As I am building the vision of Embodied Doula Trainings, mentoring doulas, and navigating my own doula career, which is now nearly a decade long, it’s becoming clear to me how fear has come to rule (maybe always ruled?) the land of doulas (and other birth workers). As supporters of birth, and especially supporters of births in hospitals and in America, I believe many of us work from a foundation of fear, and that fear gets perpetuated, like generational trauma, throughout each new generation of birth pros. How can we then, being built into this fear system, support birthing people in confronting or overcoming their fears in pregnancy, birth, and postpartum? The answer is, what we are doing, and the paradigm of fear we are working within, is not working.
The dominant narrative around doula work is fear-based. If we have trained with some of the old school training orgs, we received messages such as, “Don’t speak to nurses and doctors directly, only speak to your client,” “If you say the wrong thing [or anything], you’ll get kicked out,” “If you do the wrong thing, the hospitals won’t let any doulas in,” “You’ll have to bite your tongue a lot as a doula,” “Never undermine your client’s confidence in their care provider [no matter what you know about them],” and more. There is fear of advocacy, fear of activism, fear of fitting into the medical industrial complex in order to slide by, unnoticed. In many ways, these fears are understandable. It takes incredible strength to stand up to a system as deeply rooted and culturally engrained as hospital based obstetrics. Most doulas receive little to no training on how to artfully advocate for their clients’ rights (both patient and human). Personally, I still feel ill-equipped to navigate it, especially in the South, where respect of patient rights are far from centered.

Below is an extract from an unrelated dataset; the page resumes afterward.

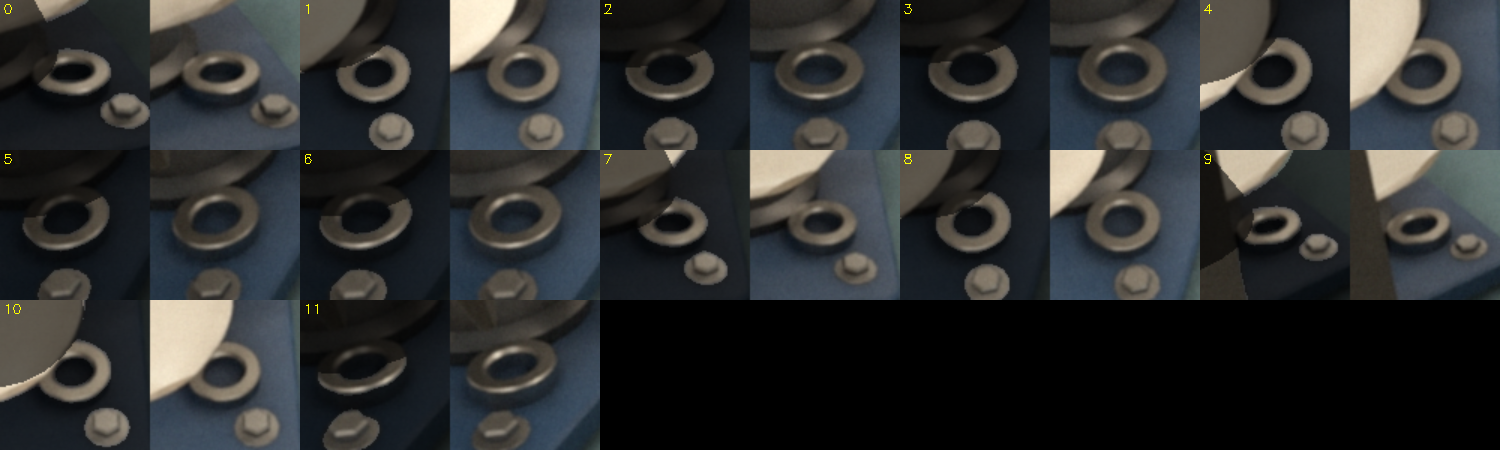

Thankfully, there are a lot of people working in the birth world who counter this narrative of “the good doula.” But I see the fear mounting among those who are invested in the old way. They know their power is slipping, that doulas are waking up to the ever-changing dynamic of our work, and that we have to evolve, lest we become obsolete. The old way is obsolete. It doesn’t work. I hear more visionary doulas pointing this out and my whole body screams in agreement! Doulas have existed for decades and the proof, as they say, is NOT in the pudding. We have done little to change the system within which most people birth in this country. On an individual level, of course doulas do good work and offer valuable support to their clients, not saying that we don’t, but the fear methodology has kept doulas working at the “bedside” and not for larger, systemic change. And when I speak in these general terms, I primarily mean white doulas, and I primarily mean doula organizations that were founded between the 70s-90s, and still have a stronghold on training new doulas today.
The past year, and COVID-19 (and its accompanying restrictions on doula hospital access… and all that came with that…), has highlighted even more the need for doulas. Families facing childbirth and parenting during this pandemic need more support, more familiarity, more feelings of connection that are being stripped from them for necessary and (to my mind) unnecessary reasons. Doulas have shown up in big ways to help families navigate birth and new parenthood in an incredibly isolating, scary time. I’ve seen some great strides in some communities to get doulas back into hospitals, and yet, the “biggest” doula orgs in the country did nothing to help. Let their purported power and influence go to waste when we as individual doulas have been struggling to survive, to show up for our clients, to figure out what “virtual” doula work looks like, etc.
It comes back to fear. Fear of rocking the boat. Of not being “good girls,” though we know not all doulas are female-identifying. Fear of change. Because they see us new/newer doula orgs out here working hard to teach advocacy, anti-racism, affirmation/inclusivity, real business skills, burn-out-prevention, and more, and know that it is dismantling, nay, crumbling their very beliefs, their very being. Doing the work to create EDT, to train doulas to be successful business owners who not only skillfully and compassionately support their clients and community, but work for bigger change, is hard. It’s taxing. I am exhausted already and we’re just at the beginning. But it is worth it. Every student doula, every client, every childbirth class, every utterance of “you are a human being, you have rights, you can say no, I will say no with you,” is doing something positive, something needed. A propeller forward.